Борис Алексеев в спектакле «Лес. Трактат».
Фото — архив театра.
И из этого возникает еще вопрос. «Трактат» — композиционно хорошо сложенный спектакль. В нем через разрывы так или иначе развязываются завязанные узелки мысли. В финале актер умолкает, переходя в другой режим самоизъяснения, формулируя в ноутбуке свой трактат, тезисы которого выводятся на экран («пока я кричал от ужаса, что меня нет, это был я»). Он играет свою пьесу, пусть, возможно, и «левой рукой». Но самим фактом существования этого спектакля вопрос немоты и невидимости уже решен. Но самый большой узел в нем развязан уже по факту того, что актер вышел на сцену, преодолел немоту, он есть и уже исполняет себя, Витгенштейна, травму. А я как зритель не всегда чувствую это как процесс, как что-то происходящее в режиме реального времени, как трансгрессию переходов через барьеры и заградительные линии.

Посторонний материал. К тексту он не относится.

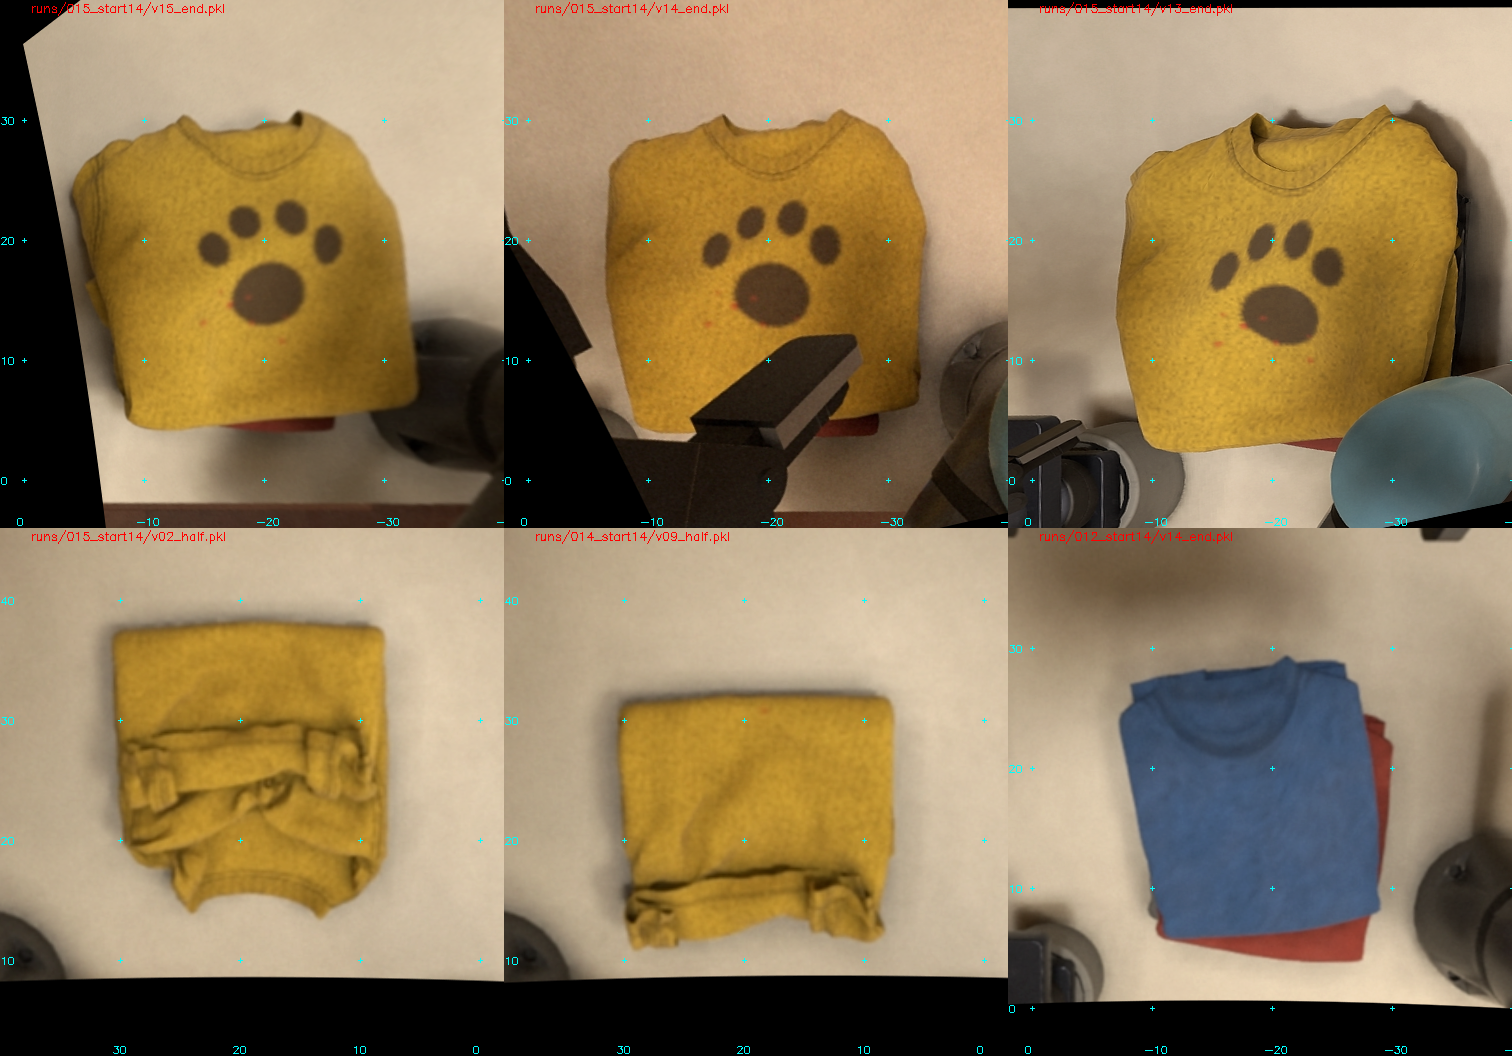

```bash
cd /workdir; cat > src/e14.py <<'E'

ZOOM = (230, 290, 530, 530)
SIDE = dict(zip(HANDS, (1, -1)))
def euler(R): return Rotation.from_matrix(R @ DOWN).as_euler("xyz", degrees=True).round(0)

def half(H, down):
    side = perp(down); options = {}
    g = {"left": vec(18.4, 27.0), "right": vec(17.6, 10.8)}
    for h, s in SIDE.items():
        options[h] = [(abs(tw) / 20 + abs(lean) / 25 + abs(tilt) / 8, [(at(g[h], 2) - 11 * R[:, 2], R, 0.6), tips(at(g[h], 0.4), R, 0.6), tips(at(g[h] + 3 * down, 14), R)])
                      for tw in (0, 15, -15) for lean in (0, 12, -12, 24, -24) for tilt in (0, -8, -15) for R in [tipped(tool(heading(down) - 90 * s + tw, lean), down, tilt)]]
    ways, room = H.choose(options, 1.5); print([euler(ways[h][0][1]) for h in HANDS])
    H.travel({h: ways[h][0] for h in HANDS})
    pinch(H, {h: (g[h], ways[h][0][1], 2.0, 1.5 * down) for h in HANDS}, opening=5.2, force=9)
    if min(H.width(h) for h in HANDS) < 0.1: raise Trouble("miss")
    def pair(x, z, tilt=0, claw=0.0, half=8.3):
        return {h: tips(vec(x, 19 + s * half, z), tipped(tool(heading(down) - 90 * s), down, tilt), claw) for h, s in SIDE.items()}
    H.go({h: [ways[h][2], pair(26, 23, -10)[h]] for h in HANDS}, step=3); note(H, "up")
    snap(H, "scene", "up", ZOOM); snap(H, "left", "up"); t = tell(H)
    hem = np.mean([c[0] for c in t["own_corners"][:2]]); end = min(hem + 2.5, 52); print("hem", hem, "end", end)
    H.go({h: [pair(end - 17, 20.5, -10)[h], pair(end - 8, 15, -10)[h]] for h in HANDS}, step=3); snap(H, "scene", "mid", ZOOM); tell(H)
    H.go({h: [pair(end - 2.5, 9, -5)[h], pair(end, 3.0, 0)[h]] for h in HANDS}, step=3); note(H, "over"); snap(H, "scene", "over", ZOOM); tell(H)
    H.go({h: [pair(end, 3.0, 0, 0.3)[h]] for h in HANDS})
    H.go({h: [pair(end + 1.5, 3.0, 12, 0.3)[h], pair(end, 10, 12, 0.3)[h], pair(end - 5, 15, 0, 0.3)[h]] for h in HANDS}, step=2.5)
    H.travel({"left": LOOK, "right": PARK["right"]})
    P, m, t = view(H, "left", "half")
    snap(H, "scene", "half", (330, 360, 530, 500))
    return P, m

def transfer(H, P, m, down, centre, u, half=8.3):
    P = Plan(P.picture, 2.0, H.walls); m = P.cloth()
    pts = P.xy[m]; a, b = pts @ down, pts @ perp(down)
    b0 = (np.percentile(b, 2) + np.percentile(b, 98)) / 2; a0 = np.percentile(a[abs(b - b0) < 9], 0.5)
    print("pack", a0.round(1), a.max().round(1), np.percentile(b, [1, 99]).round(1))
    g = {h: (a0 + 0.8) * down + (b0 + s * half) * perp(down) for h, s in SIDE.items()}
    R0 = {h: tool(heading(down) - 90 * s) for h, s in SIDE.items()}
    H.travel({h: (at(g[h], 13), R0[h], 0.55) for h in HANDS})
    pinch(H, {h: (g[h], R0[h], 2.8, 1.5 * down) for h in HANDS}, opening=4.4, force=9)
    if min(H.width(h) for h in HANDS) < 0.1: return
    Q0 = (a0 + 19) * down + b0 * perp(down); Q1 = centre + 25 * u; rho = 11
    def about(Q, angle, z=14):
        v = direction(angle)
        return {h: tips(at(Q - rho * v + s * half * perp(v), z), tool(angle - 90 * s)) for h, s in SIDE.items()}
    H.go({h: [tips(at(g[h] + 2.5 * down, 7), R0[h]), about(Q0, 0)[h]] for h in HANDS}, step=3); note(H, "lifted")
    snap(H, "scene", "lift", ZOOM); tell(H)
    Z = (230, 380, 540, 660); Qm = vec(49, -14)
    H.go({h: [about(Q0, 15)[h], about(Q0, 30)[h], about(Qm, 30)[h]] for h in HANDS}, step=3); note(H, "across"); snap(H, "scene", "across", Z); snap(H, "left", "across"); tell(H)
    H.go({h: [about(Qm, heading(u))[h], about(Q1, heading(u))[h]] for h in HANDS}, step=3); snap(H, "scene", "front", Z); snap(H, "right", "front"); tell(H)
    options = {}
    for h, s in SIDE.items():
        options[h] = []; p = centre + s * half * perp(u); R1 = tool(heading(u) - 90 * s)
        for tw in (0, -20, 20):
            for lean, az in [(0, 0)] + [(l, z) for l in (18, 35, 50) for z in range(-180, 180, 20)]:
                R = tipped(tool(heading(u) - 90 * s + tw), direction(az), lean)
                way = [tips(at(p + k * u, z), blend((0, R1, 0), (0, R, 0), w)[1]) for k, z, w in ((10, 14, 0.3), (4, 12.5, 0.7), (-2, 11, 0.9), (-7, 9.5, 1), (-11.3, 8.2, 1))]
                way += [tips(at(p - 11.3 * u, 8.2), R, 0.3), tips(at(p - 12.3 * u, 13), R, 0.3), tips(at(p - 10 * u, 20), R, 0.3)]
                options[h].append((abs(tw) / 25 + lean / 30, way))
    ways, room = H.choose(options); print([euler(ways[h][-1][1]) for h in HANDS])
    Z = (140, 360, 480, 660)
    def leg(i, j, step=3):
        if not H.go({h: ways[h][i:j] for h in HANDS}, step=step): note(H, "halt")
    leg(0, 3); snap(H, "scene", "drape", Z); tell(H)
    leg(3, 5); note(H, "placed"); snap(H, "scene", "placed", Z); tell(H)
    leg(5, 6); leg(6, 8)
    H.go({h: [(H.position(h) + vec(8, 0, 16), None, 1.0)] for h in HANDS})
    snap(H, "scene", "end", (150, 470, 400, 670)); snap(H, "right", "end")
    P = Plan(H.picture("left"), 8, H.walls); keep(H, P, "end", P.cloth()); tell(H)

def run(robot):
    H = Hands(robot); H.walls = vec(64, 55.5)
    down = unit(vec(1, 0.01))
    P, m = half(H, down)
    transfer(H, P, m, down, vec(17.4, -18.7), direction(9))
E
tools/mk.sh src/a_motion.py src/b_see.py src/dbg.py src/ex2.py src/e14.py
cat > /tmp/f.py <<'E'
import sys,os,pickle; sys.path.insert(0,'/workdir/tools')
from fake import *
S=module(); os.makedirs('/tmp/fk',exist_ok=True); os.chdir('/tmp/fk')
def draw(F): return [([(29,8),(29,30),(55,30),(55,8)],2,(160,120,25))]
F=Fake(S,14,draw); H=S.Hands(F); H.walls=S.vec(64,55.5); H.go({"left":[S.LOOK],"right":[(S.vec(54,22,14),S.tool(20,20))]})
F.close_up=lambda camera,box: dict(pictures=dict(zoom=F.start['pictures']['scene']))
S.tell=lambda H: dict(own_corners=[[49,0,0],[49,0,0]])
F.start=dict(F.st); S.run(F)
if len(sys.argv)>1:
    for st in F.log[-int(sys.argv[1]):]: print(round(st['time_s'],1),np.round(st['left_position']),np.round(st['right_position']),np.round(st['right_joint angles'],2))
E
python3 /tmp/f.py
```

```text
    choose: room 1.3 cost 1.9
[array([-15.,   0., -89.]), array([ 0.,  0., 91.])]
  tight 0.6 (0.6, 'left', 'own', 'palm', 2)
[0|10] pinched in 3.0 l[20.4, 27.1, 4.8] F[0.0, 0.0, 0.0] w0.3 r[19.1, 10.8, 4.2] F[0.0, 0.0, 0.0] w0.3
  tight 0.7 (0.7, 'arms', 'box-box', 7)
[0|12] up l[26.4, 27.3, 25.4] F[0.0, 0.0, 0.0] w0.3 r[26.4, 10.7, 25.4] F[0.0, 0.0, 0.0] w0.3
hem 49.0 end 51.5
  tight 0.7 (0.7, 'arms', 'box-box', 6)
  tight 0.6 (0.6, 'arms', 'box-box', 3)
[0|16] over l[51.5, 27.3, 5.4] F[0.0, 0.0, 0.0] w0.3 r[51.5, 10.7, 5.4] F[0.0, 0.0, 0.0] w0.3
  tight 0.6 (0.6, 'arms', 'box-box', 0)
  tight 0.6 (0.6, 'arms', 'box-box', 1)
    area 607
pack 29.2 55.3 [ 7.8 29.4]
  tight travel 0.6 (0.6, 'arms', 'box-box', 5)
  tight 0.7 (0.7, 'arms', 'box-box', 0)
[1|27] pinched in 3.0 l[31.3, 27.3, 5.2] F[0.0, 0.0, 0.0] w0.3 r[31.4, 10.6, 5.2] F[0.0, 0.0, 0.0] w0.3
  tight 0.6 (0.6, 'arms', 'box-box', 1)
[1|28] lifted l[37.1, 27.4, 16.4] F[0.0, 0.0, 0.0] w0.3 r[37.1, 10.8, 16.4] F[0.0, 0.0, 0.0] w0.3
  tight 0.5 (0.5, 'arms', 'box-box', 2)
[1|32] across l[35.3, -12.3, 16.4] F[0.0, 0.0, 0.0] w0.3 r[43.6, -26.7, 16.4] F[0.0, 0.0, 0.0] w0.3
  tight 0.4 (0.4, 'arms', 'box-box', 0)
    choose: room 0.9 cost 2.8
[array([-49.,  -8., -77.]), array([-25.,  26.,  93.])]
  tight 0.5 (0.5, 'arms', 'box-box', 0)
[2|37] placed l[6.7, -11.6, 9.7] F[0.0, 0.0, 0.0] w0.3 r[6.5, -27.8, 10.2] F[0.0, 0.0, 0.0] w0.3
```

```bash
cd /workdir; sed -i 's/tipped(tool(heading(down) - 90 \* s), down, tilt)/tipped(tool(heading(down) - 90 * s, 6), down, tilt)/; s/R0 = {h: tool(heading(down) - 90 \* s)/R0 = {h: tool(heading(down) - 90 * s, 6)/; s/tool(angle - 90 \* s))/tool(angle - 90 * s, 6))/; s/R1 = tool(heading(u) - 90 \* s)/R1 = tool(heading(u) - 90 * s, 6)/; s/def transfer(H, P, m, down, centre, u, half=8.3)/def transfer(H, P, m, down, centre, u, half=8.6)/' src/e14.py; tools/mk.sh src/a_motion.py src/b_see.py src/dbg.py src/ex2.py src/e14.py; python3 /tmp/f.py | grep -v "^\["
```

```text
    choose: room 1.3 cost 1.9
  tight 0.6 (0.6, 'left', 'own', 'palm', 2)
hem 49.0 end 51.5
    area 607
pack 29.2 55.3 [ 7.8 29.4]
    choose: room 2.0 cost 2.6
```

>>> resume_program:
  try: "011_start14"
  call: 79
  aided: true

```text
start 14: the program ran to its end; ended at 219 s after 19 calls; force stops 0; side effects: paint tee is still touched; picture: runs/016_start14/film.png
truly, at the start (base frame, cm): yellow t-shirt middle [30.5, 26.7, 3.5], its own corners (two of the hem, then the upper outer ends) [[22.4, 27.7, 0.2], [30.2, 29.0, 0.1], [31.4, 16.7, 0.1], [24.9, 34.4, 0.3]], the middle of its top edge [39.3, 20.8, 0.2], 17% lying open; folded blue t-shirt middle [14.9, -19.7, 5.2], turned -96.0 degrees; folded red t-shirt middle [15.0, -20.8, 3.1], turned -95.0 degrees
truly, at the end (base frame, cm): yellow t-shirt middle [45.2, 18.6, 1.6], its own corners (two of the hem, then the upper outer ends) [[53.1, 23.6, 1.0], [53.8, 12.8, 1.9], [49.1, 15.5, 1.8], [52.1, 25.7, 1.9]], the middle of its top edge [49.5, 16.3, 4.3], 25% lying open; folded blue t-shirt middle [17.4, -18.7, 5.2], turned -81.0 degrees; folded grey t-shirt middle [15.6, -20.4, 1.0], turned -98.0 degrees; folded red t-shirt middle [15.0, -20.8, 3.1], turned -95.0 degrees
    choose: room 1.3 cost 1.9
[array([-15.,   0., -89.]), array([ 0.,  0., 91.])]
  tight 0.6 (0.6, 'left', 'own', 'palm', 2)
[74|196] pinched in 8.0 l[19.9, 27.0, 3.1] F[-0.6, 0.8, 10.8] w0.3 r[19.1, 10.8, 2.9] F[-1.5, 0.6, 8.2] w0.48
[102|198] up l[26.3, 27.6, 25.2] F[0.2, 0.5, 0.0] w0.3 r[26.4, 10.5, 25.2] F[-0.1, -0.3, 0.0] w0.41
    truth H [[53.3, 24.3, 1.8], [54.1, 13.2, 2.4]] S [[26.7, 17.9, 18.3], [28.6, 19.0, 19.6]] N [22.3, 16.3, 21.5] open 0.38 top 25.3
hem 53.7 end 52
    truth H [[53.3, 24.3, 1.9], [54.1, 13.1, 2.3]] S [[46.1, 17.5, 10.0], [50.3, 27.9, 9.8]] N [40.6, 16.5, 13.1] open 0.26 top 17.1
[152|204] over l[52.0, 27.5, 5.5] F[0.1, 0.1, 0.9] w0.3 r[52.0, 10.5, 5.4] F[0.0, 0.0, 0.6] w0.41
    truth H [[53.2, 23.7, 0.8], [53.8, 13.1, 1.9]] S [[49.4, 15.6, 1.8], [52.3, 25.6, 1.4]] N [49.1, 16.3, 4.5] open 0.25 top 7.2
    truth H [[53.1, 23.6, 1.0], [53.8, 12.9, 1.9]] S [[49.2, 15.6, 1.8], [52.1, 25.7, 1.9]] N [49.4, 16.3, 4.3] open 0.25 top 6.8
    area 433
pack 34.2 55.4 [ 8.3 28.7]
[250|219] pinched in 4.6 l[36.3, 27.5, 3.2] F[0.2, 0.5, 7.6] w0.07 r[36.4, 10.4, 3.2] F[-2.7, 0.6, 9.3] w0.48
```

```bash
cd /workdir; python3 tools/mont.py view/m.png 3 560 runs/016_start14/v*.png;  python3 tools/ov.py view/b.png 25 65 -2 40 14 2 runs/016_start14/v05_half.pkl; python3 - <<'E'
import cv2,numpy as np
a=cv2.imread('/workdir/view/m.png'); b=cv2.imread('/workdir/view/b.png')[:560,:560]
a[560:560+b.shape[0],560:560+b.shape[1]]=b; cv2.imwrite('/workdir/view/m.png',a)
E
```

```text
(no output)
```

Говоря об этом спектакле, надо начать с цитаты Бориса Павловича о проекте «Лес», сказанной молредам в 109ом номере ПТЖ: «Спектакли – побочный продукт жизнедеятельности. Произведения возникают, но цель – постановка вопроса». И потому «Лес.Трактат» создан именно для постановки вопроса, рефлексии. Главное здесь – ощущение и переживания. Зритель и актер с режиссером становятся теми, кто сопереживает, сочувствует (хоть и после спектакля, по сути, эти слова не должны иметь смысла). Этот спектакль – повод поделиться внутренними ощущениями от ощущения имитации (и с кем как не с профессиональным актером поговорить об имитации жизни – у них это почти профдеформация, как и в целом у большинства людей творческих и в частности театральных профессий). Потому симбиоз жанров автофикшна и monoдрамы (в Евреиновском понимании) подходит здесь идеально. Трактат Витгенштейна становится отправной точкой, от которой мы просто рассуждаем и делимся своим непониманием. По законам monoдрамы, Актер и Герой Борис Алексеев представляет нам события через призму главного героя (т.е. Бориса Алексеева) с целью показать мир таким, каким его видит он сам и заставляет каждого зрителя встать в положение этого героя, начать ему сопереживать и чувствовать боль, даже физическую. Помимо этого, Борис Алексеев потрясающе работает в рамках моноспектакля – он представляет нам 3 разнохарактерных героев: экспрессивного Витгенштейна, пассивного Бибихина и искреннего Борисова. Параллель немного человека, способного искренне изложить свои мысли лишь на бумагу с одноруким пианистом, способным музыкальную композицию исполнить даже одной рукой становится олицетворением запутанности и сложности выражения жизни, олицетворением кризиса речи, из которого, надеюсь, мы когда-то выход все-таки найдем.